Types of Tax Breaks

In order to encourage certain behavior or provide special assistance, the government gives targeted relief to select groups of taxpayers. These “tax breaks” decrease the total amount of current income tax owed by individuals and organizations. Tax breaks come in five major forms: tax exemptions, tax exclusions, tax deferrals, tax credits, and tax deductions.

Exemptions

Tax exemptions reduce taxable income. They provide organizations and individuals with relief on either a complete, reduced, or partial basis. For example, charitable and religious entities which operate under IRS Code Section 501(c)(3) do not have to pay federal income tax. Also, investors are exempt from paying taxes on the interest of tax-free municipal bonds. In addition, certain veterans are eligible for property tax exemptions.

Exclusions

Tax exclusions are items on a tax return which, though reported, are not taxed. In 2021, donors could give recipients up to $15,000 in money or property each year without incurring a federal gift tax. Individuals may exclude up to $250,000 (and couples may exclude up to $500,000) in gains from the sale of their primary residence. Also, corporate stockholders can exclude from 50 percent to 65 percent of dividend income received from other domestic companies.

Deferrals

Tax deferrals enable taxpayers to postpone tax liability on present income until some future point. For example, retirement programs such as 401(k)s and IRAs allow investors to delay tax payment on fund contributions and earnings until after withdrawal.

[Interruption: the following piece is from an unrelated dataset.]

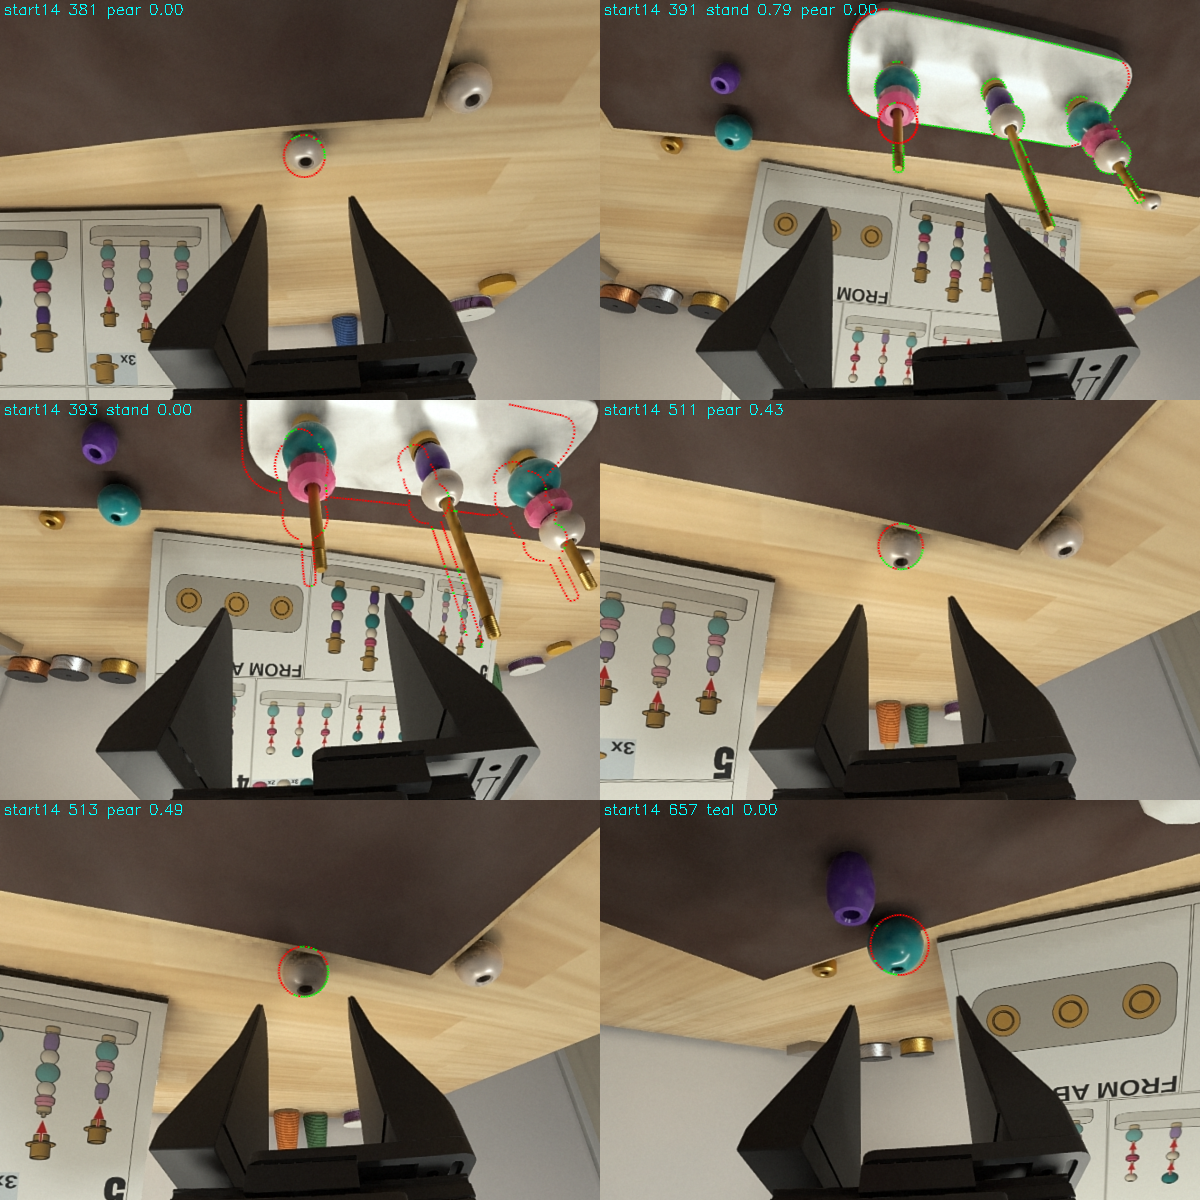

Tax deferral benefits retirement plan investors in three ways: Because they make pre-tax fund contributions, investors decrease their current income tax liability; because interest, dividends and capital gains within the account grow tax-free, investors enjoy an increased opportunity for earnings growth; and because they generally retire in lower income brackets, investors pay less in taxes upon withdrawal.

Credits

Tax credits are dollar-for-dollar reductions in taxes due. For example, the Earned Income Tax Credit provides low-income workers with a refundable tax credit of up to $6,728. Also, the American Opportunity Tax Credit provides eligible students a tax credit of up to $2,500 for qualified education expenses. Further, other valuable credits include reductions for childcare, adoption, residential energy, and health coverage.

Deductions

The most popular type of tax break, the tax deduction enables taxpayers to reduce their gross incomes and their tax bills accordingly. There are two major categories of deductions: standard deductions and itemized deductions.

Standard Deductions

Most taxpayers claim the standard deduction, which is a dollar-amount reduction of total income taxes owed. The basic standard deduction adjusts each year for inflation and varies according to filing status. Thus, in 2021, the standard deduction was $12,550 for single filers. Meanwhile, it was $25,100 for marrieds filing jointly and $18,800 for heads of household.

Itemized Deductions

Some taxpayers benefit more from itemizing deductions. Money spent on medical care, mortgage interest, taxes, charitable contributions and casualty losses can reduce tax liability. According to the IRS, if the total amount spent on these categories exceeds the standard deduction, the taxpayer should consider itemizing.